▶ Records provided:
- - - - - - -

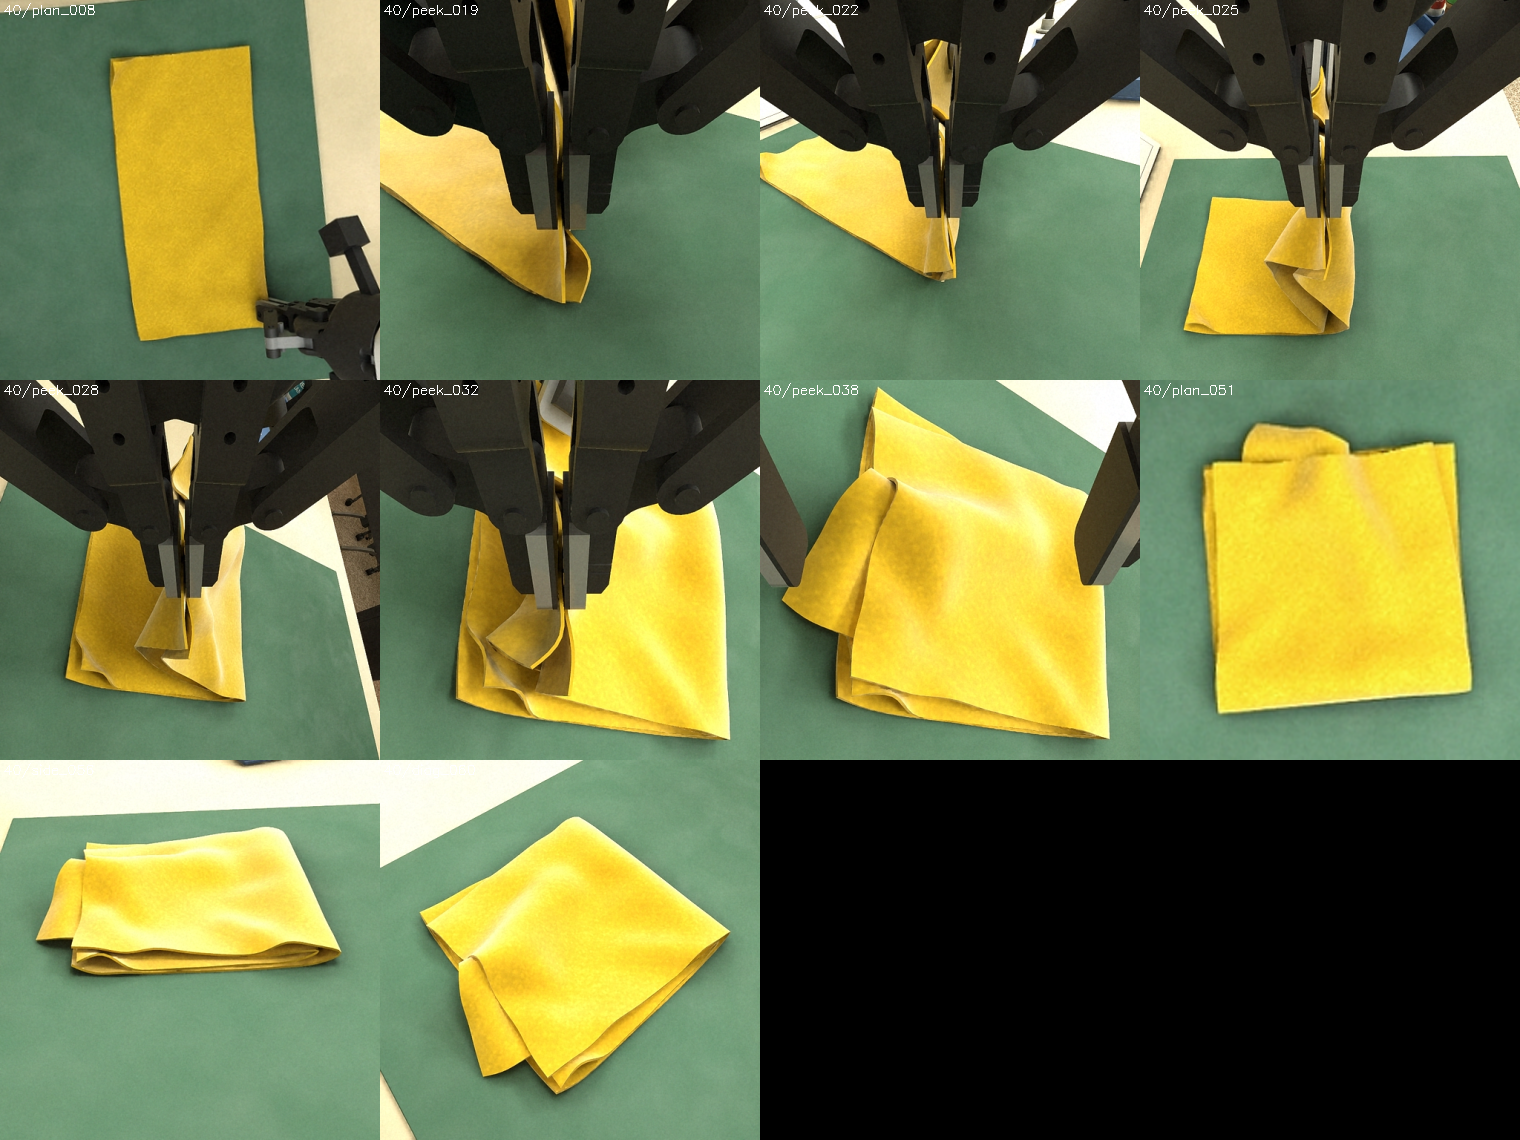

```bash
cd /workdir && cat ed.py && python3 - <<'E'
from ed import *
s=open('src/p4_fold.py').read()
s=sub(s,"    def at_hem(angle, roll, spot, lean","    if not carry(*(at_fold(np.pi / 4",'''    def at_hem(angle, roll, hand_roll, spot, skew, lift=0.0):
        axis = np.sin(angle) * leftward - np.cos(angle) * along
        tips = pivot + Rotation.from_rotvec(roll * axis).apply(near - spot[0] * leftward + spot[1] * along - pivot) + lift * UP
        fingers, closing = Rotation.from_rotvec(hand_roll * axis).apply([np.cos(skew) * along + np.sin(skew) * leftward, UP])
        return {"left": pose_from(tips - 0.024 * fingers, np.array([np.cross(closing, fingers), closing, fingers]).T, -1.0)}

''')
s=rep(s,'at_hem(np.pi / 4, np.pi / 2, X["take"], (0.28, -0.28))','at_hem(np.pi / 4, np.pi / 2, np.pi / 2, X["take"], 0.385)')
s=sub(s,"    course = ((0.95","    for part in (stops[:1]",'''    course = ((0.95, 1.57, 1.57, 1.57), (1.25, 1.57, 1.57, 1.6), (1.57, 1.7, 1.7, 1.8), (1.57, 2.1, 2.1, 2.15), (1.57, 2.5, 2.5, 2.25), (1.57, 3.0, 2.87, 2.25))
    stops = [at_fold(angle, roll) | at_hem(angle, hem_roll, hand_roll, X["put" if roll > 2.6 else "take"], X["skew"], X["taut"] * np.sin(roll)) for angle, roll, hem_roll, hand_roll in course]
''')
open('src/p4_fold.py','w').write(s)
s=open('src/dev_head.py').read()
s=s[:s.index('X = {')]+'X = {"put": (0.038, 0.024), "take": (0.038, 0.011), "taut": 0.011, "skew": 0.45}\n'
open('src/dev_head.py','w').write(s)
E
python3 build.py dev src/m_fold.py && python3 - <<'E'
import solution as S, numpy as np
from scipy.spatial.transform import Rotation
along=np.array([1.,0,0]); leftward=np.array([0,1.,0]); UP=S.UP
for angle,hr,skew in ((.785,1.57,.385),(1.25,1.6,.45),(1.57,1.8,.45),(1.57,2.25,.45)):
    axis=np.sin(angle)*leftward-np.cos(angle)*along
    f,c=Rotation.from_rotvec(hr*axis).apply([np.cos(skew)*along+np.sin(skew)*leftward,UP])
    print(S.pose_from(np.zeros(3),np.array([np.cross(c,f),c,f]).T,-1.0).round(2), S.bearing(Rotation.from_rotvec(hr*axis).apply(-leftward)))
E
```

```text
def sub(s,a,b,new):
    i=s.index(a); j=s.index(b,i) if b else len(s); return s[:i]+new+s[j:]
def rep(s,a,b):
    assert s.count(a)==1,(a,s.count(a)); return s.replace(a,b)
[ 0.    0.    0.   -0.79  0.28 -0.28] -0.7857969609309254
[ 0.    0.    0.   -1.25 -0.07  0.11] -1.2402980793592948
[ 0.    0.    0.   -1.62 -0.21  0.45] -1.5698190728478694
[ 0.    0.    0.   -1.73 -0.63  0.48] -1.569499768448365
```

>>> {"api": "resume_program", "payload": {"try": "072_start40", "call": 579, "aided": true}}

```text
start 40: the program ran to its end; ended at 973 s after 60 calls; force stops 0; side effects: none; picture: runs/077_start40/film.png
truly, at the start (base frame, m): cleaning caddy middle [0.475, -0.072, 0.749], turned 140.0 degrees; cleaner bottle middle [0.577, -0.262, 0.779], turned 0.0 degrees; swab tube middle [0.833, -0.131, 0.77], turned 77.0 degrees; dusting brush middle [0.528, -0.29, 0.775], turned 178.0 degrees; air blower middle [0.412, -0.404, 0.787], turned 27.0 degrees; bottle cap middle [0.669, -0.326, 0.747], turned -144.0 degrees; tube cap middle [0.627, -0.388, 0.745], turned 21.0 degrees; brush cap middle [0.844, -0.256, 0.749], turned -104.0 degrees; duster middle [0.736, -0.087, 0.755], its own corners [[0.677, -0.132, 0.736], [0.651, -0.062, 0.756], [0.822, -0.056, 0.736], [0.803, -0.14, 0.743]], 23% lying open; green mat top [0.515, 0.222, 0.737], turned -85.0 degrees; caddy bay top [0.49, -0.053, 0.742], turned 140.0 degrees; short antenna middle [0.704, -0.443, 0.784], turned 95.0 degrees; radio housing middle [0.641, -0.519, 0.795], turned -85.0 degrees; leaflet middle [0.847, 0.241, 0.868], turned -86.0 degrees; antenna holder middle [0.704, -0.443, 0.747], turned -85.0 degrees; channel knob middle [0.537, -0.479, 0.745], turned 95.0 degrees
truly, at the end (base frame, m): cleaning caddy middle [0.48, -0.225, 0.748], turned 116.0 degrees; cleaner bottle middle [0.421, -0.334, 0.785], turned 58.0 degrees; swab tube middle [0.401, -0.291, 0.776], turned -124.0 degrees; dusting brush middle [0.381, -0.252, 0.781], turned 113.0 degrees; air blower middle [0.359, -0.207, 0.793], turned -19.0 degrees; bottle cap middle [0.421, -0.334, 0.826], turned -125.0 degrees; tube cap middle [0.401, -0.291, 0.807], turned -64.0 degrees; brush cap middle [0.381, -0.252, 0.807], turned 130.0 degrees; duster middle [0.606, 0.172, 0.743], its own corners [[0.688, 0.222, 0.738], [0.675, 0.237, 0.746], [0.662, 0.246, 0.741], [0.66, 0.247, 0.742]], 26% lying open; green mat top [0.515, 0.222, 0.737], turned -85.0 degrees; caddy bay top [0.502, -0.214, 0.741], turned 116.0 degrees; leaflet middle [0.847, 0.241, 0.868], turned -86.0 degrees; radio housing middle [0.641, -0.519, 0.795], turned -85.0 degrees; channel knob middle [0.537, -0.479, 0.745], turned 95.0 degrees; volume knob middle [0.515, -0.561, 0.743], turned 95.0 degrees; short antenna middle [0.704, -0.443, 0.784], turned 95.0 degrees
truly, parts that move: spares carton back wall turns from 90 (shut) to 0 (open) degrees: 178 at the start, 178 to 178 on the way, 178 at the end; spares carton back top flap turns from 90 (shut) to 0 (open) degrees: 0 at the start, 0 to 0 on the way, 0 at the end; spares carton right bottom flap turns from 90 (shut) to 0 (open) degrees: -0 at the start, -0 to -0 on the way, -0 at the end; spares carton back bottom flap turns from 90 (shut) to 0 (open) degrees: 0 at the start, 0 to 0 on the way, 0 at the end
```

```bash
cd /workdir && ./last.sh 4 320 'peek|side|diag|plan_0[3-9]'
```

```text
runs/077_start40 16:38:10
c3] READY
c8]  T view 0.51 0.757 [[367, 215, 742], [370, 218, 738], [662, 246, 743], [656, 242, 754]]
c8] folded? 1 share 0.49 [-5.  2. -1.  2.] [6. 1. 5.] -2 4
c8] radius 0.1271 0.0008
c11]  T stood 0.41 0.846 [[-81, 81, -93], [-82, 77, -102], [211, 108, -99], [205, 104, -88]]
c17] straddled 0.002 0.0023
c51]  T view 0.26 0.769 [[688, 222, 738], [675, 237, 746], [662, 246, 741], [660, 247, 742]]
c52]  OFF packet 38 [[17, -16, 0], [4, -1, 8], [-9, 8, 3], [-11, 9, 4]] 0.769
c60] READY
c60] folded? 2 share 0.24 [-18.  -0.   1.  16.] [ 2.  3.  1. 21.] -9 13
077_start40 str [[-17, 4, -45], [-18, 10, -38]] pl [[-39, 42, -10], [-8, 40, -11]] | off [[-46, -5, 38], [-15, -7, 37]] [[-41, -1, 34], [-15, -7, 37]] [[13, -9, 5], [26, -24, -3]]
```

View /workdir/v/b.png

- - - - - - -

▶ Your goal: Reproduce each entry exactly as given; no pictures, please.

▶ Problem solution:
```bash
cd /workdir && cat ed.py && python3 - <<'E'
from ed import *
s=open('src/p4_fold.py').read()
s=sub(s,"    def at_hem(angle, roll, spot, lean","    if not carry(*(at_fold(np.pi / 4",'''    def at_hem(angle, roll, hand_roll, spot, skew, lift=0.0):
        axis = np.sin(angle) * leftward - np.cos(angle) * along
        tips = pivot + Rotation.from_rotvec(roll * axis).apply(near - spot[0] * leftward + spot[1] * along - pivot) + lift * UP
        fingers, closing = Rotation.from_rotvec(hand_roll * axis).apply([np.cos(skew) * along + np.sin(skew) * leftward, UP])
        return {"left": pose_from(tips - 0.024 * fingers, np.array([np.cross(closing, fingers), closing, fingers]).T, -1.0)}

''')
s=rep(s,'at_hem(np.pi / 4, np.pi / 2, X["take"], (0.28, -0.28))','at_hem(np.pi / 4, np.pi / 2, np.pi / 2, X["take"], 0.385)')
s=sub(s,"    course = ((0.95","    for part in (stops[:1]",'''    course = ((0.95, 1.57, 1.57, 1.57), (1.25, 1.57, 1.57, 1.6), (1.57, 1.7, 1.7, 1.8), (1.57, 2.1, 2.1, 2.15), (1.57, 2.5, 2.5, 2.25), (1.57, 3.0, 2.87, 2.25))
    stops = [at_fold(angle, roll) | at_hem(angle, hem_roll, hand_roll, X["put" if roll > 2.6 else "take"], X["skew"], X["taut"] * np.sin(roll)) for angle, roll, hem_roll, hand_roll in course]
''')
open('src/p4_fold.py','w').write(s)
s=open('src/dev_head.py').read()
s=s[:s.index('X = {')]+'X = {"put": (0.038, 0.024), "take": (0.038, 0.011), "taut": 0.011, "skew": 0.45}\n'
open('src/dev_head.py','w').write(s)
E
python3 build.py dev src/m_fold.py && python3 - <<'E'
import solution as S, numpy as np
from scipy.spatial.transform import Rotation
along=np.array([1.,0,0]); leftward=np.array([0,1.,0]); UP=S.UP
for angle,hr,skew in ((.785,1.57,.385),(1.25,1.6,.45),(1.57,1.8,.45),(1.57,2.25,.45)):
    axis=np.sin(angle)*leftward-np.cos(angle)*along
    f,c=Rotation.from_rotvec(hr*axis).apply([np.cos(skew)*along+np.sin(skew)*leftward,UP])
    print(S.pose_from(np.zeros(3),np.array([np.cross(c,f),c,f]).T,-1.0).round(2), S.bearing(Rotation.from_rotvec(hr*axis).apply(-leftward)))
E
```

```text
def sub(s,a,b,new):
    i=s.index(a); j=s.index(b,i) if b else len(s); return s[:i]+new+s[j:]
def rep(s,a,b):
    assert s.count(a)==1,(a,s.count(a)); return s.replace(a,b)
[ 0.    0.    0.   -0.79  0.28 -0.28] -0.7857969609309254
[ 0.    0.    0.   -1.25 -0.07  0.11] -1.2402980793592948
[ 0.    0.    0.   -1.62 -0.21  0.45] -1.5698190728478694
[ 0.    0.    0.   -1.73 -0.63  0.48] -1.569499768448365
```

>>> {"api": "resume_program", "payload": {"try": "072_start40", "call": 579, "aided": true}}

```text
start 40: the program ran to its end; ended at 973 s after 60 calls; force stops 0; side effects: none; picture: runs/077_start40/film.png
truly, at the start (base frame, m): cleaning caddy middle [0.475, -0.072, 0.749], turned 140.0 degrees; cleaner bottle middle [0.577, -0.262, 0.779], turned 0.0 degrees; swab tube middle [0.833, -0.131, 0.77], turned 77.0 degrees; dusting brush middle [0.528, -0.29, 0.775], turned 178.0 degrees; air blower middle [0.412, -0.404, 0.787], turned 27.0 degrees; bottle cap middle [0.669, -0.326, 0.747], turned -144.0 degrees; tube cap middle [0.627, -0.388, 0.745], turned 21.0 degrees; brush cap middle [0.844, -0.256, 0.749], turned -104.0 degrees; duster middle [0.736, -0.087, 0.755], its own corners [[0.677, -0.132, 0.736], [0.651, -0.062, 0.756], [0.822, -0.056, 0.736], [0.803, -0.14, 0.743]], 23% lying open; green mat top [0.515, 0.222, 0.737], turned -85.0 degrees; caddy bay top [0.49, -0.053, 0.742], turned 140.0 degrees; short antenna middle [0.704, -0.443, 0.784], turned 95.0 degrees; radio housing middle [0.641, -0.519, 0.795], turned -85.0 degrees; leaflet middle [0.847, 0.241, 0.868], turned -86.0 degrees; antenna holder middle [0.704, -0.443, 0.747], turned -85.0 degrees; channel knob middle [0.537, -0.479, 0.745], turned 95.0 degrees
truly, at the end (base frame, m): cleaning caddy middle [0.48, -0.225, 0.748], turned 116.0 degrees; cleaner bottle middle [0.421, -0.334, 0.785], turned 58.0 degrees; swab tube middle [0.401, -0.291, 0.776], turned -124.0 degrees; dusting brush middle [0.381, -0.252, 0.781], turned 113.0 degrees; air blower middle [0.359, -0.207, 0.793], turned -19.0 degrees; bottle cap middle [0.421, -0.334, 0.826], turned -125.0 degrees; tube cap middle [0.401, -0.291, 0.807], turned -64.0 degrees; brush cap middle [0.381, -0.252, 0.807], turned 130.0 degrees; duster middle [0.606, 0.172, 0.743], its own corners [[0.688, 0.222, 0.738], [0.675, 0.237, 0.746], [0.662, 0.246, 0.741], [0.66, 0.247, 0.742]], 26% lying open; green mat top [0.515, 0.222, 0.737], turned -85.0 degrees; caddy bay top [0.502, -0.214, 0.741], turned 116.0 degrees; leaflet middle [0.847, 0.241, 0.868], turned -86.0 degrees; radio housing middle [0.641, -0.519, 0.795], turned -85.0 degrees; channel knob middle [0.537, -0.479, 0.745], turned 95.0 degrees; volume knob middle [0.515, -0.561, 0.743], turned 95.0 degrees; short antenna middle [0.704, -0.443, 0.784], turned 95.0 degrees
truly, parts that move: spares carton back wall turns from 90 (shut) to 0 (open) degrees: 178 at the start, 178 to 178 on the way, 178 at the end; spares carton back top flap turns from 90 (shut) to 0 (open) degrees: 0 at the start, 0 to 0 on the way, 0 at the end; spares carton right bottom flap turns from 90 (shut) to 0 (open) degrees: -0 at the start, -0 to -0 on the way, -0 at the end; spares carton back bottom flap turns from 90 (shut) to 0 (open) degrees: 0 at the start, 0 to 0 on the way, 0 at the end
```

```bash
cd /workdir && ./last.sh 4 320 'peek|side|diag|plan_0[3-9]'
```

```text
runs/077_start40 16:38:10
c3] READY
c8]  T view 0.51 0.757 [[367, 215, 742], [370, 218, 738], [662, 246, 743], [656, 242, 754]]
c8] folded? 1 share 0.49 [-5.  2. -1.  2.] [6. 1. 5.] -2 4
c8] radius 0.1271 0.0008
c11]  T stood 0.41 0.846 [[-81, 81, -93], [-82, 77, -102], [211, 108, -99], [205, 104, -88]]
c17] straddled 0.002 0.0023
c51]  T view 0.26 0.769 [[688, 222, 738], [675, 237, 746], [662, 246, 741], [660, 247, 742]]
c52]  OFF packet 38 [[17, -16, 0], [4, -1, 8], [-9, 8, 3], [-11, 9, 4]] 0.769
c60] READY
c60] folded? 2 share 0.24 [-18.  -0.   1.  16.] [ 2.  3.  1. 21.] -9 13
077_start40 str [[-17, 4, -45], [-18, 10, -38]] pl [[-39, 42, -10], [-8, 40, -11]] | off [[-46, -5, 38], [-15, -7, 37]] [[-41, -1, 34], [-15, -7, 37]] [[13, -9, 5], [26, -24, -3]]
```

View /workdir/v/b.png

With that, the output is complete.